I joined Healthworks about four years ago at the height of my dieting craze -- that time when I was eating 60 calorie lunches and having serious panic attacks when a friend would ask me to go out to dinner at a restaurant that had nothing "healthy" on the menu. I've come a long way since then. I can honestly say I've never been happier with myself or my body, which is pretty cool.
)
Ultimately, I realized my relationship with food and my body wasn't healthy and, more importantly, it was interfering with my life. I didn't want to be afraid of food anymore. Or afraid of socializing. I remember being at a Bruins game, freezing my tits off, and my friend suggesting we get some hot chocolate to warm up. All I could think about was how many calories would be in that cup. This was an enlightening moment. I looked at my friend and said, "I don't want to live in a world where I'm not allowed to have a fucking hot chocolate." Of course, I was the only one not allowing myself hot chocolate. So I made a conscious decision to change. And though I wouldn't say Healthworks caused this positive change, it definitely supported it.
Healthworks has a great environment - "Girl Power" is written all over the walls, basically. And yes, it's totally expensive, but the equipment, and the towels, and the whirlpool, and the free tampons make it worthwhile. (Note: I have not bought tampons in 4 years. Don't tell anyone I said that.) This is starting to sound like an ad. The point is, I feel comfortable there. It's a place I actually enjoy going to every day. It's a place that taught me to focus on fitness over just burning calories. I can't bear the thought of leaving it for some POS gym that bribes you with free pizza on Tuesdays (which actually makes people feel worse about themselves, by the way).

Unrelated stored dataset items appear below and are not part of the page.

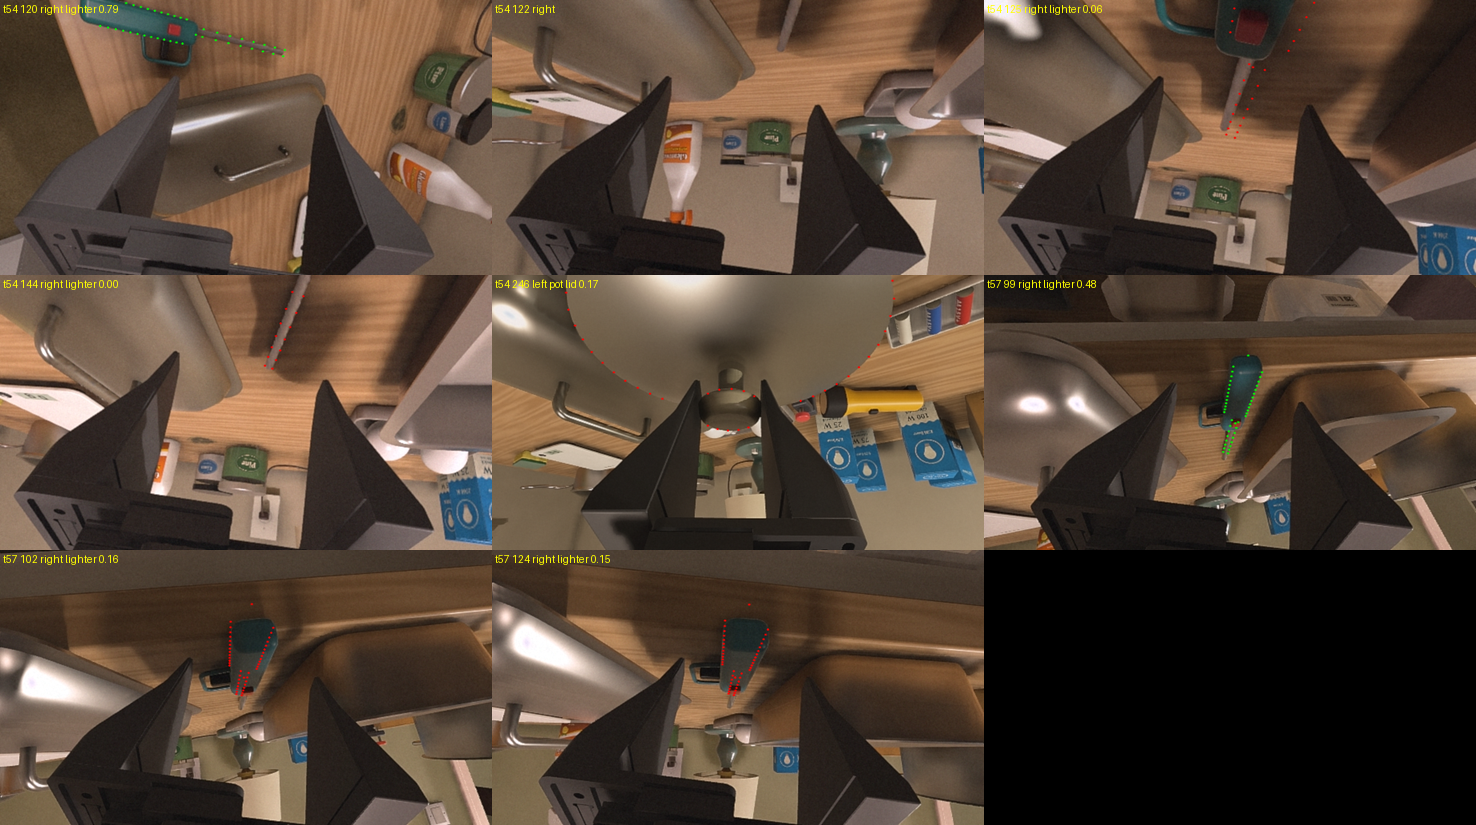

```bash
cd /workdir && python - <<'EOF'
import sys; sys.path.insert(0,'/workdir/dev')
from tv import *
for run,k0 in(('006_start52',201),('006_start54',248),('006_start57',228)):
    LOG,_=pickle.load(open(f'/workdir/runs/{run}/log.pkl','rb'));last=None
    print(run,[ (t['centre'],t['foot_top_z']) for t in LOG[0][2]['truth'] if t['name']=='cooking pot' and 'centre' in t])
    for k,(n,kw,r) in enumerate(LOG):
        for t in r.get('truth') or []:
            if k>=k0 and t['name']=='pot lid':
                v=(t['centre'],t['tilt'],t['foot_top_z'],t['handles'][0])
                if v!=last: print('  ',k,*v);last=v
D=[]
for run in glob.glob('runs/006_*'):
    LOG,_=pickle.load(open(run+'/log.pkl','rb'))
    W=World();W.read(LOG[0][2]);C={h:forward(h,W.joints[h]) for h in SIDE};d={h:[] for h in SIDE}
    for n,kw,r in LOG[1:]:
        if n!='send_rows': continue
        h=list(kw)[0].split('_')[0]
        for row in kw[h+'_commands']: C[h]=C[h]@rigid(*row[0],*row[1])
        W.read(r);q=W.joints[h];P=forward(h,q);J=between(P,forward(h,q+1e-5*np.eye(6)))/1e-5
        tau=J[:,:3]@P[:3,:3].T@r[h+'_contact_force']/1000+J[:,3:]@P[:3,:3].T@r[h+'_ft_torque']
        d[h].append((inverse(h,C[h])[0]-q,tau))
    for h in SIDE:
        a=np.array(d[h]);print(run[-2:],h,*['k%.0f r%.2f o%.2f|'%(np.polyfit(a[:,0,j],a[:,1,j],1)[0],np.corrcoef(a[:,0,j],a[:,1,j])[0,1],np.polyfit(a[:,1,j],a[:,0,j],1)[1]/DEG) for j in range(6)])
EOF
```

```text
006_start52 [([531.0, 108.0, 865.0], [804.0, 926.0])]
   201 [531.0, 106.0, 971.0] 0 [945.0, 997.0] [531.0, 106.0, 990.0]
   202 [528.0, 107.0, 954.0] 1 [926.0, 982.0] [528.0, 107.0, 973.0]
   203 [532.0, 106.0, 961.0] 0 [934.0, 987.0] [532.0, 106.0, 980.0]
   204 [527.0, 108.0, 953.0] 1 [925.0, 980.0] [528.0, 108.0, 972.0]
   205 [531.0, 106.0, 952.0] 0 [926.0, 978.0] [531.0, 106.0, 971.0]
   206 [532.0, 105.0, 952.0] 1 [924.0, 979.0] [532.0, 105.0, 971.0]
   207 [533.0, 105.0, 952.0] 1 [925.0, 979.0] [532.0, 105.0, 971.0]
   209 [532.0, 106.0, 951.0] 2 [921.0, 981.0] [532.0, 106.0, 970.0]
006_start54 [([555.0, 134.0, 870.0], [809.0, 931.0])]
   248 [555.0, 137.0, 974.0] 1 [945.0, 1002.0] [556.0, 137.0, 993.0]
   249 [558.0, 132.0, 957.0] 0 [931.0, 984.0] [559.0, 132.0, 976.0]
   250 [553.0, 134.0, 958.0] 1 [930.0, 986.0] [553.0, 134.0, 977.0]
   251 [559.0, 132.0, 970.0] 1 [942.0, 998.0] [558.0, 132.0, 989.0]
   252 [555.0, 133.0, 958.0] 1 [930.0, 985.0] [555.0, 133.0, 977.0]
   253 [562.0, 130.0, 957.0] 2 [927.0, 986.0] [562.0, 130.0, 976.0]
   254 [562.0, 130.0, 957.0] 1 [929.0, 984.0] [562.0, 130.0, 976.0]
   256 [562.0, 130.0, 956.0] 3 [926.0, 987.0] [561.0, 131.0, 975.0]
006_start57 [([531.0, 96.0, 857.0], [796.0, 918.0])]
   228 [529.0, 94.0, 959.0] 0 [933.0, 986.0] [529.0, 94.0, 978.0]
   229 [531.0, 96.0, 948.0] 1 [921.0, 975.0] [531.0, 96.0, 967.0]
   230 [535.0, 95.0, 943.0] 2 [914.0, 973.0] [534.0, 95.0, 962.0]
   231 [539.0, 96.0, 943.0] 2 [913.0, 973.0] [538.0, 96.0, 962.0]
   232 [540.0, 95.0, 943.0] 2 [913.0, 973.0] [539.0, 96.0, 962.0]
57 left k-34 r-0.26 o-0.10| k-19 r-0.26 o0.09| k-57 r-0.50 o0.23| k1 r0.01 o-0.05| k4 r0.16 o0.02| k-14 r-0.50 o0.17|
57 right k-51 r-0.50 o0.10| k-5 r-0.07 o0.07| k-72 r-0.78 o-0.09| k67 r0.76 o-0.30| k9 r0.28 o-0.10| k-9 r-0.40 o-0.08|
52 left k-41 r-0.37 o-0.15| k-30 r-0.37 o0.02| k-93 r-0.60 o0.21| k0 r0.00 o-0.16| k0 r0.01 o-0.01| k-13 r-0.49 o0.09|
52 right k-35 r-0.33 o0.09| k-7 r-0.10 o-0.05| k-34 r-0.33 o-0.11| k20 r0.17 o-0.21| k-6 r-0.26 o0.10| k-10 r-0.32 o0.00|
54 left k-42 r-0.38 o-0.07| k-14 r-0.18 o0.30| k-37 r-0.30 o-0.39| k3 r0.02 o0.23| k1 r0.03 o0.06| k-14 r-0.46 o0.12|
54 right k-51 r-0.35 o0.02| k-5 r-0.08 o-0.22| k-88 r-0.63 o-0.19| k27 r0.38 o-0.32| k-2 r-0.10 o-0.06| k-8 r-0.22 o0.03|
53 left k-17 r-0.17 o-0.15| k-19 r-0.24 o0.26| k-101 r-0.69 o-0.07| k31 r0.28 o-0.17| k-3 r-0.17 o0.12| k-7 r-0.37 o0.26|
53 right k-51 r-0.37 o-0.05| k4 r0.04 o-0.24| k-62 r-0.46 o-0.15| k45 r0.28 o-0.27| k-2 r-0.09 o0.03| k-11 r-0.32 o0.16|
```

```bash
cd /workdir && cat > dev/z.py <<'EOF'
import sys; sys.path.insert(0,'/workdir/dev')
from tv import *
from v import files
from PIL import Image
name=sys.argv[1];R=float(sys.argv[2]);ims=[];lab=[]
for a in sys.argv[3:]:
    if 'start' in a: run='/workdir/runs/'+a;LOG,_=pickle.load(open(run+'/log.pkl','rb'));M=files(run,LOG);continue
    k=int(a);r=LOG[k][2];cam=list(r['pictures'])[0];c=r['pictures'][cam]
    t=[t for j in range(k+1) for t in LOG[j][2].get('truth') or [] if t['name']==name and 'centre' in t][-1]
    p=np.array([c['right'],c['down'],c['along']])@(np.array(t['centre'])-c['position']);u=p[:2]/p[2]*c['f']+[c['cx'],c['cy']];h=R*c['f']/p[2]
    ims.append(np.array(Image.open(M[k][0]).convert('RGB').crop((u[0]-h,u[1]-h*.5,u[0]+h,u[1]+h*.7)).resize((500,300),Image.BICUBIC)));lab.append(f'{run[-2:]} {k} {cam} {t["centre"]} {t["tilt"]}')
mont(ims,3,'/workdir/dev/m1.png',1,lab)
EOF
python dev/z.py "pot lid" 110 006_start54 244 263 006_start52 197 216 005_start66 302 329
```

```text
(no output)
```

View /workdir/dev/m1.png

So, I'm not going to. I decided I'm going to try to make a long distance relationship work, even if it's inconvenient and expensive. Because that is what love is about, you guys - sacrifice! Or something. I'm really growing up right now.
On that note, deciding to live in a studio was the biggest, most adult decision I've ever made on my own. I kept telling the realtor he was watching me "become a woman". He told me I would need to provide my new management company with a picture of my cat, and I nearly shouted, "Oh, don't worry, I have hundreds of them!" Dude must have been like, "This chick in the cat shirt with the cat pictures moving into a studio is doomed."
Seriously, though, dying alone.
*puns!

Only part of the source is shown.